The Trill hesitated, wincing as a Borg disruptor glow crashed into the wall behind her. "Fifteen minutes at the most."

Kira glanced back at the team, and noticed that their phasers were becoming increasingly useless. The Borg would soon compensate for the alternate (alternate for her, that is) universe designs and become impervious to their fire. "That's fifteen minutes too long. We need to get out of here, and fast!" She squeezed off two shots, and flinched when her target contorted in its alcove. The thought of killing innocents always burned a hole in the core of her being, but she knew that the death of a Borg would set its individuality free.

Dax was wandering down a corridor before the colonel had even finished speaking. Her tricorder emitted bleeping sounds of varying pitch and intensity as it located usable signal sources, then other forms of diversion. Finally, she found what she was looking for and yanked the hand phaser from her belt. "Dax to Defiant," she called over the increasing din of the weapons fire. "Get as close as you can to the source of this transmission, and watch out for an energy discharge. Then beam us out as fast as you can."

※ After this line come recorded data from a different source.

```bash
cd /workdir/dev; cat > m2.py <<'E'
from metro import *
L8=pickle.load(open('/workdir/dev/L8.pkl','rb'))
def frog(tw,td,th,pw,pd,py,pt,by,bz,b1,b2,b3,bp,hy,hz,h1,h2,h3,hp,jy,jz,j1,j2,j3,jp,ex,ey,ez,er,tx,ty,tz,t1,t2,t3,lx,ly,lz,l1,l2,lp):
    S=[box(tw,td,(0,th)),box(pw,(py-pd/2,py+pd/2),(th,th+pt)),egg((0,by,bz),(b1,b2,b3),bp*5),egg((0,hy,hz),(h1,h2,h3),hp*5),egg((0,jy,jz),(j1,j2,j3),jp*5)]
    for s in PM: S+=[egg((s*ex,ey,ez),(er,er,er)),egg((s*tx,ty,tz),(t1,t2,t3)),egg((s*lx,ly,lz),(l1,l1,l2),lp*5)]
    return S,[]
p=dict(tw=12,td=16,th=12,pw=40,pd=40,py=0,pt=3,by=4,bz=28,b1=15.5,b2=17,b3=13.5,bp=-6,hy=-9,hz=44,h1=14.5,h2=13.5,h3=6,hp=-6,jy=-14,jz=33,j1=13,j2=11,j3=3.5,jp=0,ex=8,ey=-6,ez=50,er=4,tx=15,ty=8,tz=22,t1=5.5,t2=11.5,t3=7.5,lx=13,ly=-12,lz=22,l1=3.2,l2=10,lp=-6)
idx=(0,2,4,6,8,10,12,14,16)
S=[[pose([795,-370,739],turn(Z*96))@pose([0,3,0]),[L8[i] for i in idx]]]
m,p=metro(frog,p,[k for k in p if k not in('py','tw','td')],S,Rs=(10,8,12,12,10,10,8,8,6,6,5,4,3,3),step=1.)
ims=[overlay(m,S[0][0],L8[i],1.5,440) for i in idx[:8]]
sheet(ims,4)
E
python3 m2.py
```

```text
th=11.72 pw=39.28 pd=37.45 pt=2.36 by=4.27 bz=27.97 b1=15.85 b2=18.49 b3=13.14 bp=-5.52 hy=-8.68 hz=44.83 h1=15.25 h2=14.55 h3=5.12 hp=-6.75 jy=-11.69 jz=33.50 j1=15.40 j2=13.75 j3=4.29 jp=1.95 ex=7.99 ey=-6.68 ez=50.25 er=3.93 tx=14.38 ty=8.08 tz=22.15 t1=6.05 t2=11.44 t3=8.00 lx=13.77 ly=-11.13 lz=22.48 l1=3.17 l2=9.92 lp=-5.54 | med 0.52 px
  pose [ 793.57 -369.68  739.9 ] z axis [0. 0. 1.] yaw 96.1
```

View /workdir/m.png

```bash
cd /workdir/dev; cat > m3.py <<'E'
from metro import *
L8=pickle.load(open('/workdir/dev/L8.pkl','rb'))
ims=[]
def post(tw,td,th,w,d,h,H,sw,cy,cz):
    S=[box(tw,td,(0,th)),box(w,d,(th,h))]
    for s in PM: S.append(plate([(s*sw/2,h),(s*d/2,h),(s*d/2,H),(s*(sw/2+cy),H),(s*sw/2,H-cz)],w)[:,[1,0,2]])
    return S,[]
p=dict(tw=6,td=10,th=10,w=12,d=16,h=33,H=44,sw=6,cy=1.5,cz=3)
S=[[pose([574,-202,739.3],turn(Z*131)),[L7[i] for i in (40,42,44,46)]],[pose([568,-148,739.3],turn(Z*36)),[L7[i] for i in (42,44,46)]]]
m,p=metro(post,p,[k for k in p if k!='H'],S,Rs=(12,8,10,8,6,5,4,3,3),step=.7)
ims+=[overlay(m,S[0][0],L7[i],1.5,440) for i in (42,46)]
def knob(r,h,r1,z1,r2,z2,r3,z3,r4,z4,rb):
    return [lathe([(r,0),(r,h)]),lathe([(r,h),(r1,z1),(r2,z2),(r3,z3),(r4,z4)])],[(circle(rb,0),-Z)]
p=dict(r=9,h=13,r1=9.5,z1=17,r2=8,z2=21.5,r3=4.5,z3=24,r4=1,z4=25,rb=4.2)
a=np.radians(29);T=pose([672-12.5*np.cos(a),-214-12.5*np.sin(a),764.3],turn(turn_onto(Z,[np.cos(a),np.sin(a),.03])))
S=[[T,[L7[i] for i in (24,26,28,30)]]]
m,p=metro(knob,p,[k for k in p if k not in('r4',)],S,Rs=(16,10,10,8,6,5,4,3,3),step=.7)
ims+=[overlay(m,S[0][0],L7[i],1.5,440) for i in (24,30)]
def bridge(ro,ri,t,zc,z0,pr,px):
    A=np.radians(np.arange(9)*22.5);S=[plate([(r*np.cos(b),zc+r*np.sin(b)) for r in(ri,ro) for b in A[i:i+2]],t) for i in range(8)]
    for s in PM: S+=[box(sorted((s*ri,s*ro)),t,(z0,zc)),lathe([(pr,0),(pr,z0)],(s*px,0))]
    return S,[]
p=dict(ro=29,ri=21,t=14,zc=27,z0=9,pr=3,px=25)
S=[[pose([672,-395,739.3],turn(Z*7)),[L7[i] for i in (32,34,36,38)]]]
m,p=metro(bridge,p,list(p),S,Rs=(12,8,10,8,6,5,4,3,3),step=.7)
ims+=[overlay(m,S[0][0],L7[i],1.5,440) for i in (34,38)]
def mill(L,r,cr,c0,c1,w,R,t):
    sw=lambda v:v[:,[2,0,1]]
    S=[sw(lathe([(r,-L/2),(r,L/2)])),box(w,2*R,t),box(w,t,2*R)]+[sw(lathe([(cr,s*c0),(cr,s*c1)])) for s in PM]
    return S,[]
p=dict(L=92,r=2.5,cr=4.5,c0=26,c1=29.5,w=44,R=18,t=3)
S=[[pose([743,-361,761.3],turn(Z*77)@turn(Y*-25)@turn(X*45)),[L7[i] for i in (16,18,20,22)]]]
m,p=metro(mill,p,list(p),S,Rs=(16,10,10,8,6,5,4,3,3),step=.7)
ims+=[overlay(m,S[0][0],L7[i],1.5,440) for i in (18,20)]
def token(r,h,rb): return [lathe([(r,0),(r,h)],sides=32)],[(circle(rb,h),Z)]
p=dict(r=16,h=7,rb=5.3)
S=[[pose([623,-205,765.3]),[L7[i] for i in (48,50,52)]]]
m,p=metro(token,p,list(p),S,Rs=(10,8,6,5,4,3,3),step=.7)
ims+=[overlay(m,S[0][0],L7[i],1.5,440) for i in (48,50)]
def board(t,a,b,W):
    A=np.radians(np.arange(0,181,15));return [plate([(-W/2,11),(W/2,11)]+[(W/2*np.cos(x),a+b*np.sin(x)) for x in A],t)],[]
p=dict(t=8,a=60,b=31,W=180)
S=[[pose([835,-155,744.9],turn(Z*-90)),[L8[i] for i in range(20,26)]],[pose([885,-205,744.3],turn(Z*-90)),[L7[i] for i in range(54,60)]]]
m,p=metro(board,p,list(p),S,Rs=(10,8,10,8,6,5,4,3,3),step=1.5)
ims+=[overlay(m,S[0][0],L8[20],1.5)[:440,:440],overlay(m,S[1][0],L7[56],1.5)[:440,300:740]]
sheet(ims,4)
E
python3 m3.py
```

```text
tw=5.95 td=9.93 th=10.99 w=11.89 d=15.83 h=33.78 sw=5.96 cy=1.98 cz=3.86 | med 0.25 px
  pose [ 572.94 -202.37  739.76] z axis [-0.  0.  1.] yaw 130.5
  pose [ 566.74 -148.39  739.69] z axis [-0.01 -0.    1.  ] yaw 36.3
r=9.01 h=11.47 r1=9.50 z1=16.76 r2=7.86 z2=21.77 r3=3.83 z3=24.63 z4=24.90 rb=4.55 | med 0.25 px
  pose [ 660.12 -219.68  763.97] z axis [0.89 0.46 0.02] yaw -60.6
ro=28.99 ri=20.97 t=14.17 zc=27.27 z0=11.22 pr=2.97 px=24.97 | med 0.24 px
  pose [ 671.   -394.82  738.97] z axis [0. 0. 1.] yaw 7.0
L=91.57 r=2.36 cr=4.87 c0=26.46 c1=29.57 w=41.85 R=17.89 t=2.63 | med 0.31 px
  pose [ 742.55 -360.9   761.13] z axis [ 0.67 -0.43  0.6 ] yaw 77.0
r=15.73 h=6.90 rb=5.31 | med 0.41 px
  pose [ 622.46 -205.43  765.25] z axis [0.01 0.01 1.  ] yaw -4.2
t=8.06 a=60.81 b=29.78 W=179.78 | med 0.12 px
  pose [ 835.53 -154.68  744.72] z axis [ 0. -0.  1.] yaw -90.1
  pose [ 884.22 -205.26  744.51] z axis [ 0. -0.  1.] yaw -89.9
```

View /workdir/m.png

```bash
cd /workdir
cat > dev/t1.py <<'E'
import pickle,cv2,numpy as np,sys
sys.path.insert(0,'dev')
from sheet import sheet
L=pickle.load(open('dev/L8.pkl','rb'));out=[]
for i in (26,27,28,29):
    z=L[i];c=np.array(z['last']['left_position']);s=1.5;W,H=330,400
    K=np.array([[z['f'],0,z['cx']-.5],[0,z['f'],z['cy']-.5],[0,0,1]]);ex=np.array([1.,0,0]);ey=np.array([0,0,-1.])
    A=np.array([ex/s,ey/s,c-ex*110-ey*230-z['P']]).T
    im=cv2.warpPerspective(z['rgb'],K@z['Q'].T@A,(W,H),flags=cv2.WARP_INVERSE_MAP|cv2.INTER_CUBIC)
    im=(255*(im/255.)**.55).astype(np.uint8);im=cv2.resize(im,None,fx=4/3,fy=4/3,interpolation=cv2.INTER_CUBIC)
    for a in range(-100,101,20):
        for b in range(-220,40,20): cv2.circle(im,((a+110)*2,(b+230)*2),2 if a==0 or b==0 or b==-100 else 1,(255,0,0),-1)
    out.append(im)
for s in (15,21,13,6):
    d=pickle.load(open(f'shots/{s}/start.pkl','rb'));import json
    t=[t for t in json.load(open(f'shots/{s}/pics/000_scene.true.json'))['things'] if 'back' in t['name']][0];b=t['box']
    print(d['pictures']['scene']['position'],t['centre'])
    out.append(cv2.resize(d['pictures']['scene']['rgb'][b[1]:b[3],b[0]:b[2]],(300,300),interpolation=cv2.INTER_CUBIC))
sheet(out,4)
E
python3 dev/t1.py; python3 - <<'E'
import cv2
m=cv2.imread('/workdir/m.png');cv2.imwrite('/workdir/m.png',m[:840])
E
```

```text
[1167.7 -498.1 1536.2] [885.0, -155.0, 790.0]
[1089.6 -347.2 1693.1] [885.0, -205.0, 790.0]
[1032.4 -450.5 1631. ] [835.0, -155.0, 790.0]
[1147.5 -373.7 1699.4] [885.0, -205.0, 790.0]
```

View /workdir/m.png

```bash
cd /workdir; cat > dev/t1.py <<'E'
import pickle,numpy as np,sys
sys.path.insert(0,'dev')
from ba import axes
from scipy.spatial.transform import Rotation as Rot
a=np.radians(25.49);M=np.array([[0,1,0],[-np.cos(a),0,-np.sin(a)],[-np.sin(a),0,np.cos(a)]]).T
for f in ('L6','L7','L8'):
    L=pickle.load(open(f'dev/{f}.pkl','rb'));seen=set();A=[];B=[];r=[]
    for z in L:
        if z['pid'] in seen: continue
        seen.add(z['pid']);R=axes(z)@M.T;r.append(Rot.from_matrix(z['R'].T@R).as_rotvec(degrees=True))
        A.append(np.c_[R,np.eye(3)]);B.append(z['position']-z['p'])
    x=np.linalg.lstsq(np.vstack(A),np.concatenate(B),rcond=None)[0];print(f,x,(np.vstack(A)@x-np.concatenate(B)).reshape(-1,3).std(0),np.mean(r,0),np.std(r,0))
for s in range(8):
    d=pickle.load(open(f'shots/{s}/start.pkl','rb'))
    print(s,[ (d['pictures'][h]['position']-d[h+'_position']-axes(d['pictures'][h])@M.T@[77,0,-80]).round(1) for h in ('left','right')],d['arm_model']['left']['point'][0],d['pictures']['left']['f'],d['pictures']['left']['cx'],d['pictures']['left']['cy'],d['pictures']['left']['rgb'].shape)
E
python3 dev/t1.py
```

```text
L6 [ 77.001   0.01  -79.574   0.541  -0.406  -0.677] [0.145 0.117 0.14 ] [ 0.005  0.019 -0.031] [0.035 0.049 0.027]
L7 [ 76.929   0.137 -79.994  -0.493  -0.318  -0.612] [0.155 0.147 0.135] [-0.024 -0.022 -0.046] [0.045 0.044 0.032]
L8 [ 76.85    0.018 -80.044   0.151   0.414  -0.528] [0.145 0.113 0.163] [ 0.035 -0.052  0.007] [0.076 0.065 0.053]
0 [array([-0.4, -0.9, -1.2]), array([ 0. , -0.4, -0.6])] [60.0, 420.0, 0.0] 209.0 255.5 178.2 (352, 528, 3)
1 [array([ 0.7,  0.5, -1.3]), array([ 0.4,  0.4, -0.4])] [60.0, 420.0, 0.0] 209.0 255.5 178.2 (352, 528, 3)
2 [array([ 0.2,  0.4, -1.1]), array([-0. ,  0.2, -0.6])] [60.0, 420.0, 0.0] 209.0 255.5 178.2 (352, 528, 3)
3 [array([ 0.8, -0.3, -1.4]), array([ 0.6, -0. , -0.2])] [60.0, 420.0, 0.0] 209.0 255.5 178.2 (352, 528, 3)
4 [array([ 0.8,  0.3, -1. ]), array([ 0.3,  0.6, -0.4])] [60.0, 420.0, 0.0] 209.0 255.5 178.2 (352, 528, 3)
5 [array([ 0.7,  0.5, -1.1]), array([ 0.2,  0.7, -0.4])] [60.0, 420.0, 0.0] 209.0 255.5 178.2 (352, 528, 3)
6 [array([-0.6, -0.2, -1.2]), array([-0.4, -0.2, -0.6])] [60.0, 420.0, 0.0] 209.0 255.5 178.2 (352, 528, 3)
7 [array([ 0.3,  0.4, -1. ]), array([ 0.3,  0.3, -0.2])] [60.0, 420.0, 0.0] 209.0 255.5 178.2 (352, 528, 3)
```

At that, she held her phaser up and pointed at the ceiling. There was an innocuous-looking pipe running over their heads, about as wide as she was, that was giving off some suspiciously high power levels. She made sure that her tricorder was correct in its readings, then took aim and fired. The beam splashed out against the dull surface of the pipe, but did not pierce it, as expected. Dax thumbed the frequency up to the higher settings in the electro-magnetic band and pressed the trigger again. This time, her phaser shot gashed into the conduit and there was a loud explosion that shook the interceptor. She breathed a sigh of relief as she saw a glowing green force-field appear around the hole. Her strategy had relied on the Borg's low response time: if they had not adapted to the damage, the entire corridor would have been scorched by plasma, and the away team and their pursuers would have been vaporised. The familiar tingle of the transporter took hold of her a few seconds later.